Cosmocampus heraldi
- Conservation status: Data Deficient (IUCN 3.1)

Scientific classification
- Kingdom: Animalia
- Phylum: Chordata
- Class: Actinopterygii
- Order: Syngnathiformes
- Family: Syngnathidae
- Genus: Cosmocampus
- Species: C. heraldi
- Binomial name: Cosmocampus heraldi Fritzsche, 1980
- Synonyms: Bryx heraldi Fritzsche, 1980; Cosmocampus arctus subsp. heraldi Fritzche, 1980;

= Cosmocampus heraldi =

- Authority: Fritzsche, 1980
- Conservation status: DD

Species of fish

Cosmocampus heraldi is a species of marine fish of the family Syngnathidae. It is known from only seven specimens, which were found at the Desventuradas and Juan Fernandez Islands in Chile. It inhabits rocky reefs and sandy areas at depths of 6-23 m, where it can grow to lengths of 7 cm.
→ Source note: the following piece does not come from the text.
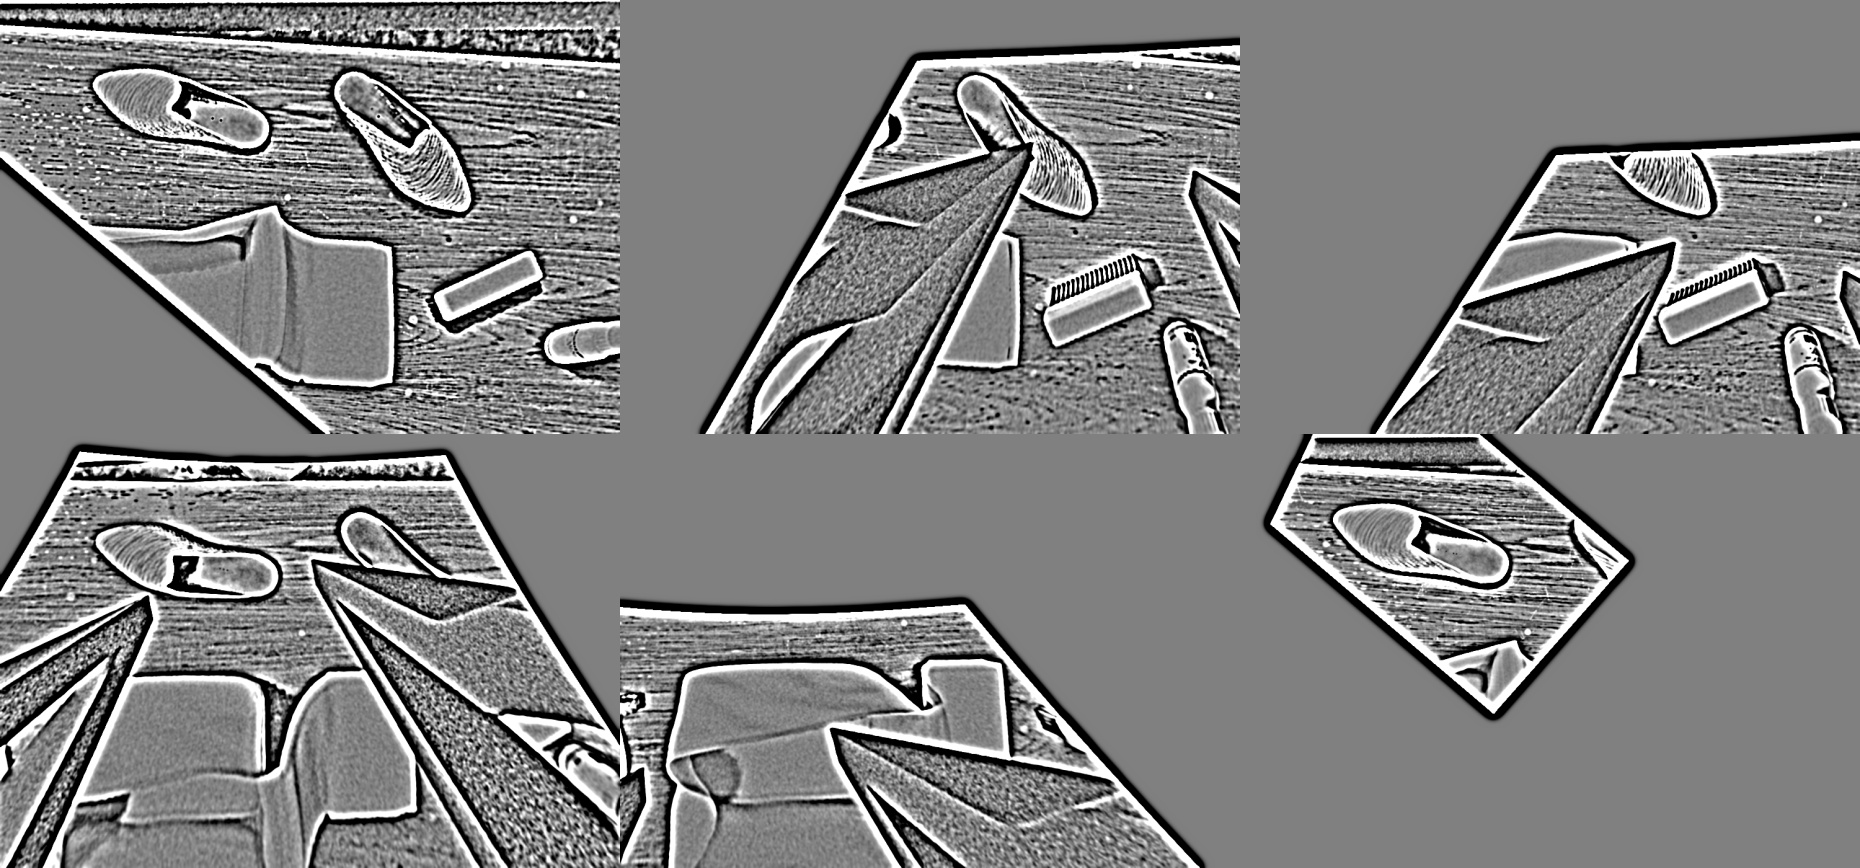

It is expected to feed on small crustaceans like other pipefish. This species is ovoviviparous, with males carrying eggs until giving birth to live young.

==Etymology==
Described by Ronald Alan Fritzsche, the specific name honours the ichthyologist Earl Stannard Herald (1914-1973) who had a lifelong interest in pipefish.